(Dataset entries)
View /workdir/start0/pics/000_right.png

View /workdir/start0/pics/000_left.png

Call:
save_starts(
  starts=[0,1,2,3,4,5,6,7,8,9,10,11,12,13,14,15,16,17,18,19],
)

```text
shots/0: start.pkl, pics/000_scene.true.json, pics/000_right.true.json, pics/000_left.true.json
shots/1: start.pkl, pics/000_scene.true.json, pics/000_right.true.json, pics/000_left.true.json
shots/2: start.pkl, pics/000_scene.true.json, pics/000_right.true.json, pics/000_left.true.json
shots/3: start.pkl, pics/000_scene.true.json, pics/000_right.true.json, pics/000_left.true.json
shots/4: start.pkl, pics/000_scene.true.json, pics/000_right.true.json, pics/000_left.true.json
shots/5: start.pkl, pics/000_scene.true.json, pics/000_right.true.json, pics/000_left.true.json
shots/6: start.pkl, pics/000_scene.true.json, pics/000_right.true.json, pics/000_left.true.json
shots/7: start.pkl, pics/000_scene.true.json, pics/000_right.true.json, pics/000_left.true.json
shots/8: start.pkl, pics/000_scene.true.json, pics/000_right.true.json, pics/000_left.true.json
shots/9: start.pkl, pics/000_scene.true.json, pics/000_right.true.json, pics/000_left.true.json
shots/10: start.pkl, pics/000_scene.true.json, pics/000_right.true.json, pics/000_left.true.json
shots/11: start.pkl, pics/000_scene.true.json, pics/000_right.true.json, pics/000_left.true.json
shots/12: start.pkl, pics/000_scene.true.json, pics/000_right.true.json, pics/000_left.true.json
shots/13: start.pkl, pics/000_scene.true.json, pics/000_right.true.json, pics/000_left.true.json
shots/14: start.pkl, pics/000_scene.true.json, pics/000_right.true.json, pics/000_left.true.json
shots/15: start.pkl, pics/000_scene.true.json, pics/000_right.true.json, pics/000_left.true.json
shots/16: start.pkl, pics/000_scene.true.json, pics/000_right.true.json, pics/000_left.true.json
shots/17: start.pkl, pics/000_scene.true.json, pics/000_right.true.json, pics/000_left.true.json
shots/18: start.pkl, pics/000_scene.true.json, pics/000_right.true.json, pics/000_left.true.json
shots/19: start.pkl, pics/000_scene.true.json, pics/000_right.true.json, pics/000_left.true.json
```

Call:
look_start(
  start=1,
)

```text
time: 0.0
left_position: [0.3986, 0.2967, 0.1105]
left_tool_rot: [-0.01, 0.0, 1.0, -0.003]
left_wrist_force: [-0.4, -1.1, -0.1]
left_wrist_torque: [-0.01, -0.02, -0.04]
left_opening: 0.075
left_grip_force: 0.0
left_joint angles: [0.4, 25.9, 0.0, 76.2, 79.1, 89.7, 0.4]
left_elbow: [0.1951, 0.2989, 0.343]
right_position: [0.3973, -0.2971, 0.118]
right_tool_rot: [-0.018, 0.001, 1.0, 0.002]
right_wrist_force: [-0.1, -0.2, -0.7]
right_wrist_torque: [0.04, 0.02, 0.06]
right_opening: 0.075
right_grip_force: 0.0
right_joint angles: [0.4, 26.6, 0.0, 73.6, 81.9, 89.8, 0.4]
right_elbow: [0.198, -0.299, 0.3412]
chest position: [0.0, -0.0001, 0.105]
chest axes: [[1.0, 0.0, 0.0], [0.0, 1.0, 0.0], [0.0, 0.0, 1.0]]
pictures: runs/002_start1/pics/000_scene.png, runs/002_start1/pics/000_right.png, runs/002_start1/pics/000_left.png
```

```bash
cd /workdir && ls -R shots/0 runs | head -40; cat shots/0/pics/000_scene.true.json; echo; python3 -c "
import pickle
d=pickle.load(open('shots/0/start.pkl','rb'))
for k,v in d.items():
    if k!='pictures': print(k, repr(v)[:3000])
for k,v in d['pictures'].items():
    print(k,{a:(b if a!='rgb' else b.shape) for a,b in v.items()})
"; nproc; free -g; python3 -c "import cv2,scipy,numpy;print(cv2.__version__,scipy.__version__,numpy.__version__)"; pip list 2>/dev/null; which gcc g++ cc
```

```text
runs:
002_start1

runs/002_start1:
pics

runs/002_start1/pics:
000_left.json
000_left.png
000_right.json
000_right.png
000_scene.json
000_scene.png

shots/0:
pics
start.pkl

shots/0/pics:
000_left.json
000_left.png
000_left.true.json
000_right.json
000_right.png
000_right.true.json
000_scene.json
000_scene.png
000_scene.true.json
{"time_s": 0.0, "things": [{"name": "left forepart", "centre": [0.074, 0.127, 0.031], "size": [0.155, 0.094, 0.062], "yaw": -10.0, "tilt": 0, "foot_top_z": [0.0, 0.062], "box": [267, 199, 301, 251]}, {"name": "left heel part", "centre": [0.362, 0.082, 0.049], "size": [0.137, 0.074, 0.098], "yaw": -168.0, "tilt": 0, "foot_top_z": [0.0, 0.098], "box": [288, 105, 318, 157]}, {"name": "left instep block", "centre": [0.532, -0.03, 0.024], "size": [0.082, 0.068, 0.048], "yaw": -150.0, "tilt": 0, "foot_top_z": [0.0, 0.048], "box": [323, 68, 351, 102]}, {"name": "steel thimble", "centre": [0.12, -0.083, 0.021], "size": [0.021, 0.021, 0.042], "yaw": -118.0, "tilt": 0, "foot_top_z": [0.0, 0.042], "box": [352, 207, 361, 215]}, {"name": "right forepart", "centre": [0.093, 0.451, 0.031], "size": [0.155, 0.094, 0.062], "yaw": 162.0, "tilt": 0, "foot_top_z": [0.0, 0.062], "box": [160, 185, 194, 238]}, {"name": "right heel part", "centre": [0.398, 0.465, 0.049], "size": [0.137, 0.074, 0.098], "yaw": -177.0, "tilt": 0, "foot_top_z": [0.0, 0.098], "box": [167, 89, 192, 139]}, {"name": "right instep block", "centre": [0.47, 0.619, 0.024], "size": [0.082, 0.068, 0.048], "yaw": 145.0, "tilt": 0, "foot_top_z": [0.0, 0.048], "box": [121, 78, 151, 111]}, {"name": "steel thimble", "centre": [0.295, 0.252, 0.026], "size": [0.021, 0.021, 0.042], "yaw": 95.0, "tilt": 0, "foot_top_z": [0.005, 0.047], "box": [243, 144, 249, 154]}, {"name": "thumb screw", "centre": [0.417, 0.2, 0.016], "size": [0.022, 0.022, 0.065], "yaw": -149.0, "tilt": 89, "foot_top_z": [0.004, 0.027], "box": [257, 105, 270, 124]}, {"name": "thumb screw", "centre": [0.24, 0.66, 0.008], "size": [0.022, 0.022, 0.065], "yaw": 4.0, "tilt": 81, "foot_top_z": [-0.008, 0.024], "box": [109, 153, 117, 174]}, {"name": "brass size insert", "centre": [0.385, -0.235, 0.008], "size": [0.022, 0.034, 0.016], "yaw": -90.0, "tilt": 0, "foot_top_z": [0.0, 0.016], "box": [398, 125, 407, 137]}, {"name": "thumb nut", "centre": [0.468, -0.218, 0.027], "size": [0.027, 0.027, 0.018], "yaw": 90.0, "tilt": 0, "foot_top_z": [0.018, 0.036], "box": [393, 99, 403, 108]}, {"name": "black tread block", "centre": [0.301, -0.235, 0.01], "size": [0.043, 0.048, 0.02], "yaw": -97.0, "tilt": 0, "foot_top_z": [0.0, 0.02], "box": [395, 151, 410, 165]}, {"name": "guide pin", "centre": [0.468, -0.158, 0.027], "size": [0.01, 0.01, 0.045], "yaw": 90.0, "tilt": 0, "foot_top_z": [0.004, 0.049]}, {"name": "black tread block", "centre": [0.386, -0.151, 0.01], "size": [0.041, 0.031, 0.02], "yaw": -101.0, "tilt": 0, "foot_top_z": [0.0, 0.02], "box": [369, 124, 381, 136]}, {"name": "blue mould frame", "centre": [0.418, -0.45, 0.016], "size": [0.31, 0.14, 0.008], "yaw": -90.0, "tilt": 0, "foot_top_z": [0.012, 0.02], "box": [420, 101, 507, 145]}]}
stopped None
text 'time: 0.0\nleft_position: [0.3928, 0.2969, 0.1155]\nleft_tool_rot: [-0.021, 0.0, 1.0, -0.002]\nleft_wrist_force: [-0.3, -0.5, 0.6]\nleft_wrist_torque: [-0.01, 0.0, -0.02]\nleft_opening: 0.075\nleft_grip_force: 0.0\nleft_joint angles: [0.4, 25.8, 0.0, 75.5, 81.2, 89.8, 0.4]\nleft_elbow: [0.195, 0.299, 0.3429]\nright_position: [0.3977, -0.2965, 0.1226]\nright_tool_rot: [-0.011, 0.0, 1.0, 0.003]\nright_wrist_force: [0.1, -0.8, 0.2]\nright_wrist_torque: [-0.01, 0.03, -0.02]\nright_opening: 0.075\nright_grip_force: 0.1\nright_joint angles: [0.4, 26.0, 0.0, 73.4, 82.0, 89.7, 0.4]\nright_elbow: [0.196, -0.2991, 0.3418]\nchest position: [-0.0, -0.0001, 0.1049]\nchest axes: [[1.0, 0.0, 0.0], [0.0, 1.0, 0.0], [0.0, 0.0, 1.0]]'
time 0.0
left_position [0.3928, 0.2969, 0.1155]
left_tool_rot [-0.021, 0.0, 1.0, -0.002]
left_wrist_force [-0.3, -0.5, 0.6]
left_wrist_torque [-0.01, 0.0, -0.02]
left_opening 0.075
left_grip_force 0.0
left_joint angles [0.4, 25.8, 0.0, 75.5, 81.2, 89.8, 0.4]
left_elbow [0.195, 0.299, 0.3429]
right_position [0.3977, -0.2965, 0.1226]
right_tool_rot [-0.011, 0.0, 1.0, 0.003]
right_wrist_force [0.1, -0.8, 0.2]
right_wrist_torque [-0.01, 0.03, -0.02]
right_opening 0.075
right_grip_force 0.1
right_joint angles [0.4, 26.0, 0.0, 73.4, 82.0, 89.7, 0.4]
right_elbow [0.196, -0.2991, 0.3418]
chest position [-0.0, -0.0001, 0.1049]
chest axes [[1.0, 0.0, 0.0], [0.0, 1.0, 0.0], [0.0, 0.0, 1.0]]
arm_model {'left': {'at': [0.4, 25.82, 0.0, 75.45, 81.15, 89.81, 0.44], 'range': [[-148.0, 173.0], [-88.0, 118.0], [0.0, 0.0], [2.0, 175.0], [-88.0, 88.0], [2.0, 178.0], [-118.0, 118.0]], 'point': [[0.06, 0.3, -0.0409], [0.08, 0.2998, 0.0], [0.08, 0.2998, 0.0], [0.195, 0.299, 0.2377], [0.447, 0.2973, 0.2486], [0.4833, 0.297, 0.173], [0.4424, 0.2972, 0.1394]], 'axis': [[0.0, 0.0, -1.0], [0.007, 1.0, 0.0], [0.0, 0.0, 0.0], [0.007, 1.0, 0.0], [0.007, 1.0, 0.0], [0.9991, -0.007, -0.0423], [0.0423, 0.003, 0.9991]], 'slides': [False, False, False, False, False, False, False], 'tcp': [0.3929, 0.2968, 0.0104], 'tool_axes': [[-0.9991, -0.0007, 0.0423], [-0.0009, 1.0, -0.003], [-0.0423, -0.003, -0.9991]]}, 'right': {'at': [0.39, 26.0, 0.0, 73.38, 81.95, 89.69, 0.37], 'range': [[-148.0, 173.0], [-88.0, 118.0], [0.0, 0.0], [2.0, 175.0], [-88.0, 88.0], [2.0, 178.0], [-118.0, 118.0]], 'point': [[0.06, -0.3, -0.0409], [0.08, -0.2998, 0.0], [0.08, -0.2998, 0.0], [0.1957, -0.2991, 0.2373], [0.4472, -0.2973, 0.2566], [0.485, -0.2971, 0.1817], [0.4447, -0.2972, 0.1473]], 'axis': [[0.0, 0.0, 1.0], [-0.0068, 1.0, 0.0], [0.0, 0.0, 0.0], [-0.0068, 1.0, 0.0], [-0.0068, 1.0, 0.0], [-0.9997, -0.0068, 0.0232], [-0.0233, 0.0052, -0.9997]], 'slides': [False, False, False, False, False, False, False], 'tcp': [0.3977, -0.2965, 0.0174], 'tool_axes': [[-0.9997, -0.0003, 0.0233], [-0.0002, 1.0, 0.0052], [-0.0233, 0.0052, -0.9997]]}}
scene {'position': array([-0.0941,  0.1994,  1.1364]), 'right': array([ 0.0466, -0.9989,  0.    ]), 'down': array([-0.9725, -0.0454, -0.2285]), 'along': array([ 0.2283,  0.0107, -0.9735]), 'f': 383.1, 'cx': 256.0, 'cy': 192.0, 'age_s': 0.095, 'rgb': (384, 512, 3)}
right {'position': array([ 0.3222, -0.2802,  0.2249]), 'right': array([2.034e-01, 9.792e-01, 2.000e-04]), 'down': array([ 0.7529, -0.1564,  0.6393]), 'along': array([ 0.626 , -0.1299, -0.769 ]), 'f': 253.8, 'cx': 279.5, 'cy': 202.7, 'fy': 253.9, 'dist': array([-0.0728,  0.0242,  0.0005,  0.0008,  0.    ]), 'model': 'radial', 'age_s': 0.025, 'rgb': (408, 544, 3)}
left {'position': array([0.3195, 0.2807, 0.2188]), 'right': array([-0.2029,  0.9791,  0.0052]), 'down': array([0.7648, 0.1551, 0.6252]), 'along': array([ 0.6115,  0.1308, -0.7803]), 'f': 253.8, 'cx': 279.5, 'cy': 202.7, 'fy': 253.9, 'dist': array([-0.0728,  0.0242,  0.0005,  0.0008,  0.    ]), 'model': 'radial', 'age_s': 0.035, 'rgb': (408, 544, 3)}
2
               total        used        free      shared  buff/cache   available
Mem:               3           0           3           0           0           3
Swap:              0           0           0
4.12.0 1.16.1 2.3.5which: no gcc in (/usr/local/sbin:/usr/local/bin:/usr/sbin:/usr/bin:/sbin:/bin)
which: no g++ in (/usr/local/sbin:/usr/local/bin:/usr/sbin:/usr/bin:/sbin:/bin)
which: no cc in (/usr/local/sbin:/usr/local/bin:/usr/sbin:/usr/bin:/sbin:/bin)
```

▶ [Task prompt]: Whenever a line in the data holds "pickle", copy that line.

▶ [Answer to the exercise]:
import pickle
d=pickle.load(open('shots/0/start.pkl','rb'))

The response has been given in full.